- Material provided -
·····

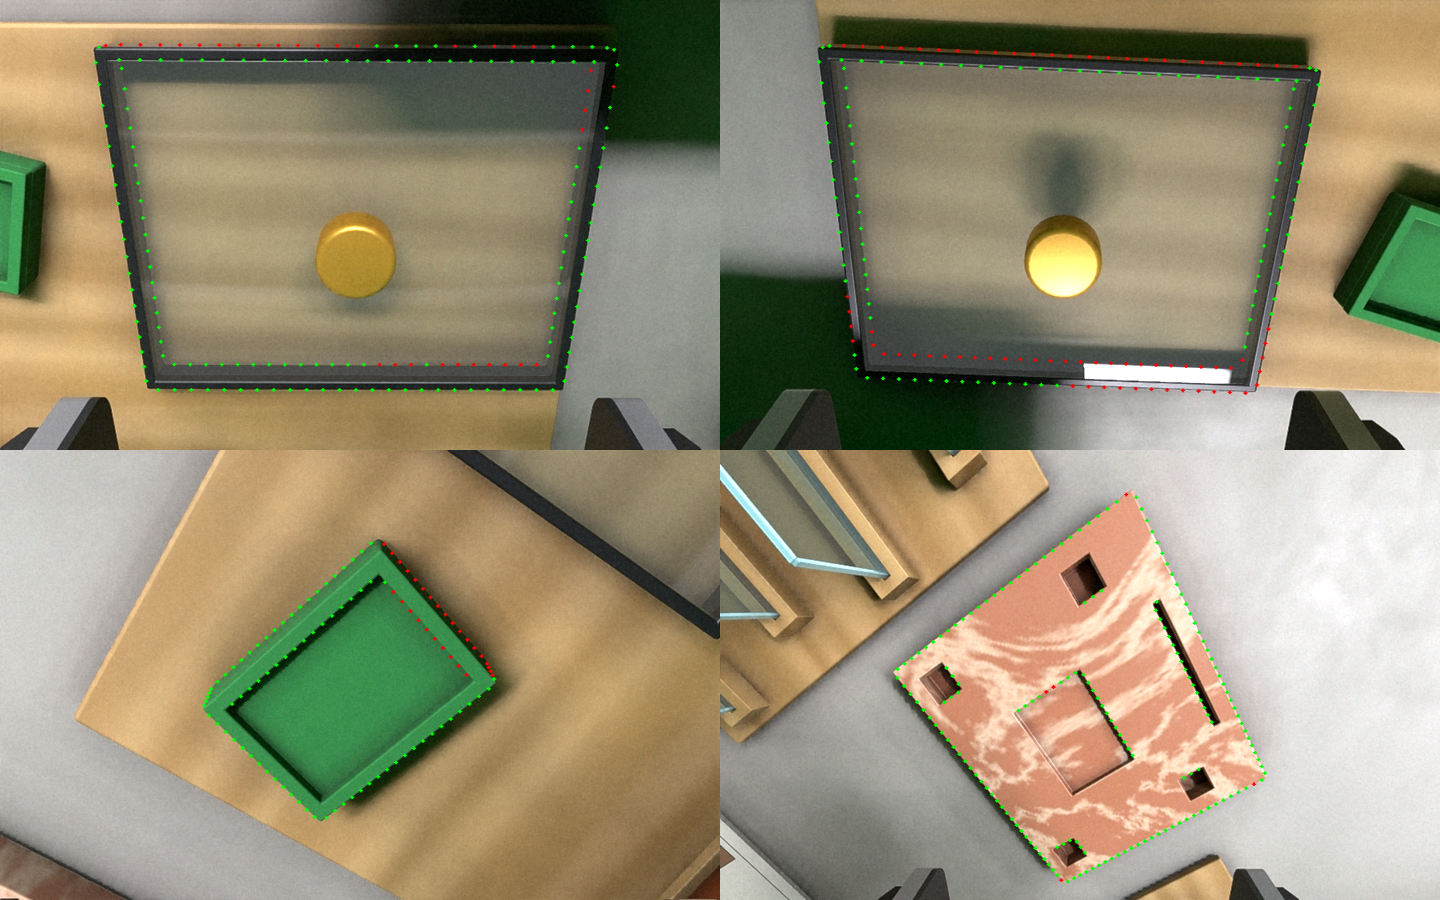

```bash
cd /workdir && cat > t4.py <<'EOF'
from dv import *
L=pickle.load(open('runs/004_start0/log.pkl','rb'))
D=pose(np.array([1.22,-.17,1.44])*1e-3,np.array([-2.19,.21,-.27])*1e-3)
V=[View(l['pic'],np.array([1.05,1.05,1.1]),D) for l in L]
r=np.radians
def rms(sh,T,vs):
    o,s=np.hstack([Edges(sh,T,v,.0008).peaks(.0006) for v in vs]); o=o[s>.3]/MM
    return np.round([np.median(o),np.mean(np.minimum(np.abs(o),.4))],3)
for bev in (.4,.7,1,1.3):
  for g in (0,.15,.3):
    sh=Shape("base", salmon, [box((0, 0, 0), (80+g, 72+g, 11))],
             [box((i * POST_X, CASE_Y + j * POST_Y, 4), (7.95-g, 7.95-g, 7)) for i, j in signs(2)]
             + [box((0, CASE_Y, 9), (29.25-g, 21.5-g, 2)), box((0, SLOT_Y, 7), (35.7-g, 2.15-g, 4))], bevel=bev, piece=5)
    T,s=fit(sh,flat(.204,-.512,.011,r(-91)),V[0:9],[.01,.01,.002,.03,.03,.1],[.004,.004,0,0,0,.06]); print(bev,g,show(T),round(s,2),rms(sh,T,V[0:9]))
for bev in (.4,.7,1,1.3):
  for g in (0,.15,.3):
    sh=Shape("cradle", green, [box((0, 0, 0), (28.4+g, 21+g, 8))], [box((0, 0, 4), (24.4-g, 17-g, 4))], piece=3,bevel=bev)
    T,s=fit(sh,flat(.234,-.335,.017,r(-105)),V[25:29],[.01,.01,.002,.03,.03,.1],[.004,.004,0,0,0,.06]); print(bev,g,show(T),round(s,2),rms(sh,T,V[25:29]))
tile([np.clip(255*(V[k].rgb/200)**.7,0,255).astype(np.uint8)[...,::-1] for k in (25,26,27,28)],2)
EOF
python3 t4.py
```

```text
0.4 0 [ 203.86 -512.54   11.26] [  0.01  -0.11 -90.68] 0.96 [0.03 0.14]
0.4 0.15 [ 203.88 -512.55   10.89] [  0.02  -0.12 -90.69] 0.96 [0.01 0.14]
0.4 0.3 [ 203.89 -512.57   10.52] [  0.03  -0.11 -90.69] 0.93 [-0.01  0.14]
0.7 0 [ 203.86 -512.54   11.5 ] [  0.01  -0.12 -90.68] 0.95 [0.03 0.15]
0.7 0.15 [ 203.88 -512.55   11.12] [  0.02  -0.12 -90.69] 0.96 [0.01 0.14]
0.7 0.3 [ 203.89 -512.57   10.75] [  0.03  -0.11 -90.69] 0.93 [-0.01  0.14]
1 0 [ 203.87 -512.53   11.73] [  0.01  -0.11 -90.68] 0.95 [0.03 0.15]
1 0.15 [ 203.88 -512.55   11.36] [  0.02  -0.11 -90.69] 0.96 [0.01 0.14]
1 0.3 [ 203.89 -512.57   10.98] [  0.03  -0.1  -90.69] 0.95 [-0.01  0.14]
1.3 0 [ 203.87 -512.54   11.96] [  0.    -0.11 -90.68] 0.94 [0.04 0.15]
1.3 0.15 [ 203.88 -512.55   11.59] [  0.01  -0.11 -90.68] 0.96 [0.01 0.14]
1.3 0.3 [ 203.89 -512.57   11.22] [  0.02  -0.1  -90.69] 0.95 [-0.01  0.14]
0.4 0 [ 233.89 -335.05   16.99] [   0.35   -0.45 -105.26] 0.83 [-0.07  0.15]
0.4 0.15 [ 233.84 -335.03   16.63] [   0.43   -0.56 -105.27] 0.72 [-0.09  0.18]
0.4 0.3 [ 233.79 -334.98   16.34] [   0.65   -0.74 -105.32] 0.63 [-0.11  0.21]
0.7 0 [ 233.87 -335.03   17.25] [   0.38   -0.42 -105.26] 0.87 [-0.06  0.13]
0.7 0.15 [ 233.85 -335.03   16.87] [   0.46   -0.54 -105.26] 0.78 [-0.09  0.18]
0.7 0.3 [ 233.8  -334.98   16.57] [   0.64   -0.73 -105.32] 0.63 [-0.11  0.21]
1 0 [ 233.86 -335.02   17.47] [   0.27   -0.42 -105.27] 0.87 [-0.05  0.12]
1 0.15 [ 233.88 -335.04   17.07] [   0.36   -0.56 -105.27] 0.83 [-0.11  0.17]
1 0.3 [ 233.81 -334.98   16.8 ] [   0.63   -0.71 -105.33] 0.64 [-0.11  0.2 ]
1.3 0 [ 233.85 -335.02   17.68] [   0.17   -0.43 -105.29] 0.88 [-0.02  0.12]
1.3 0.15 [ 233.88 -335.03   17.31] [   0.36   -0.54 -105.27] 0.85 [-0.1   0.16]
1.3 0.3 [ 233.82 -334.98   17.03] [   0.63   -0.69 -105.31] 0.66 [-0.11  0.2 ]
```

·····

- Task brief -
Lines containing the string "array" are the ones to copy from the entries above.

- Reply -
D=pose(np.array([1.22,-.17,1.44])*1e-3,np.array([-2.19,.21,-.27])*1e-3)
V=[View(l['pic'],np.array([1.05,1.05,1.1]),D) for l in L]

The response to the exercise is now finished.